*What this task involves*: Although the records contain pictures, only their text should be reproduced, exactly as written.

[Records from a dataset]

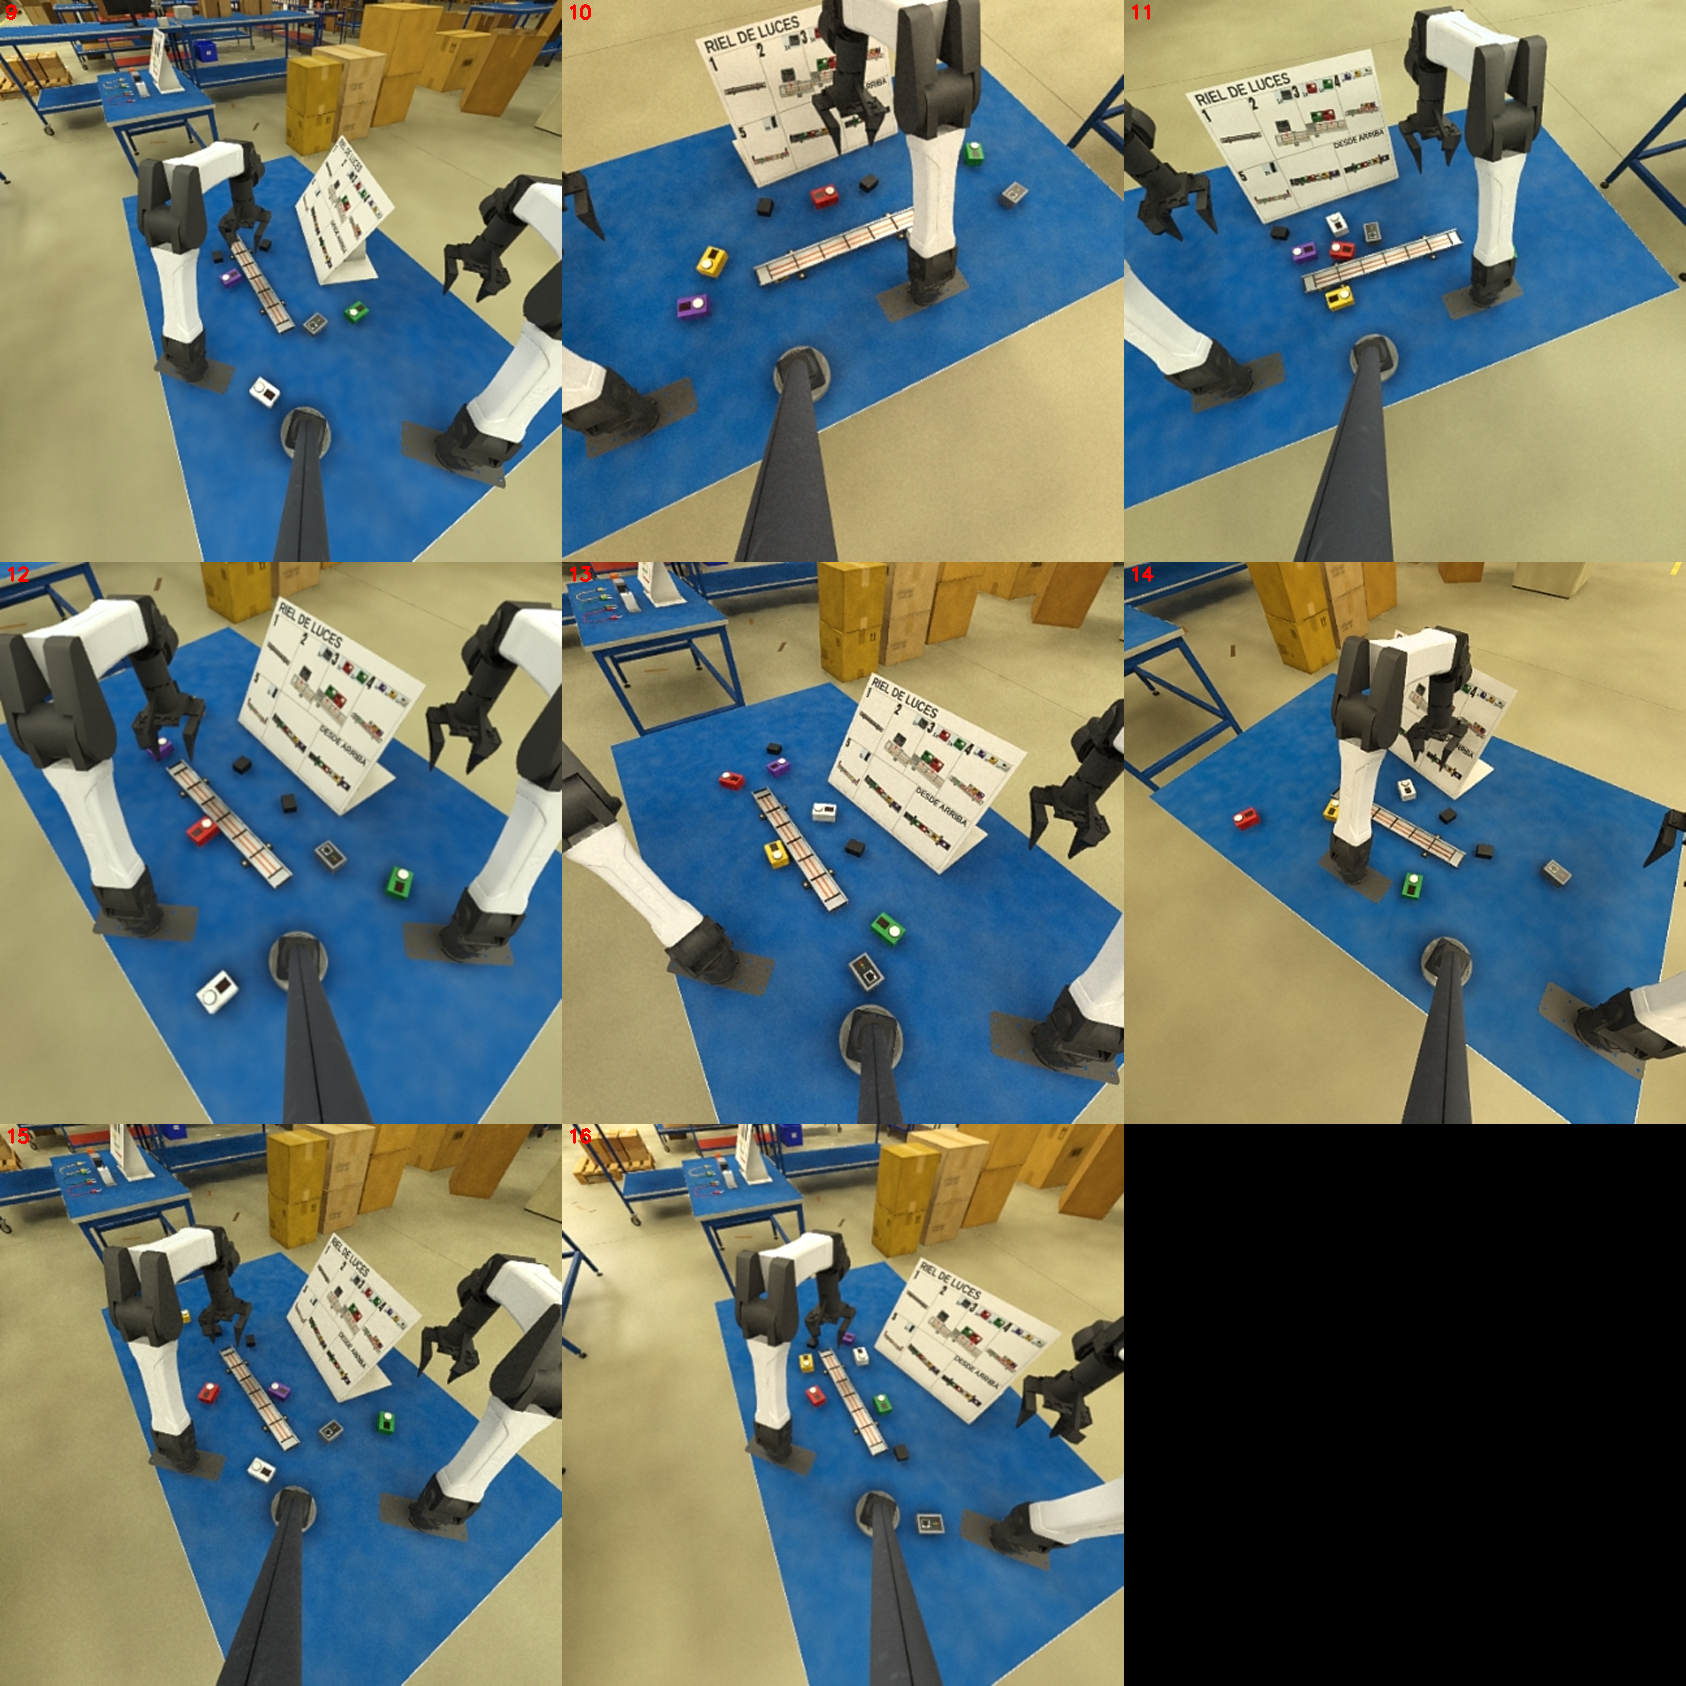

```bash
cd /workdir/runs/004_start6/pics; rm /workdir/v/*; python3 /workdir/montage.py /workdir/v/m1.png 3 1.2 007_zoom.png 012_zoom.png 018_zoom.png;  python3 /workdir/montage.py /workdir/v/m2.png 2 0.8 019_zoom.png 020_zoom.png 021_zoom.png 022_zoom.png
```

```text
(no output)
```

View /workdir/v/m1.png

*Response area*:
```bash
cd /workdir/runs/004_start6/pics; rm /workdir/v/*; python3 /workdir/montage.py /workdir/v/m1.png 3 1.2 007_zoom.png 012_zoom.png 018_zoom.png;  python3 /workdir/montage.py /workdir/v/m2.png 2 0.8 019_zoom.png 020_zoom.png 021_zoom.png 022_zoom.png
```

```text
(no output)
```

View /workdir/v/m1.png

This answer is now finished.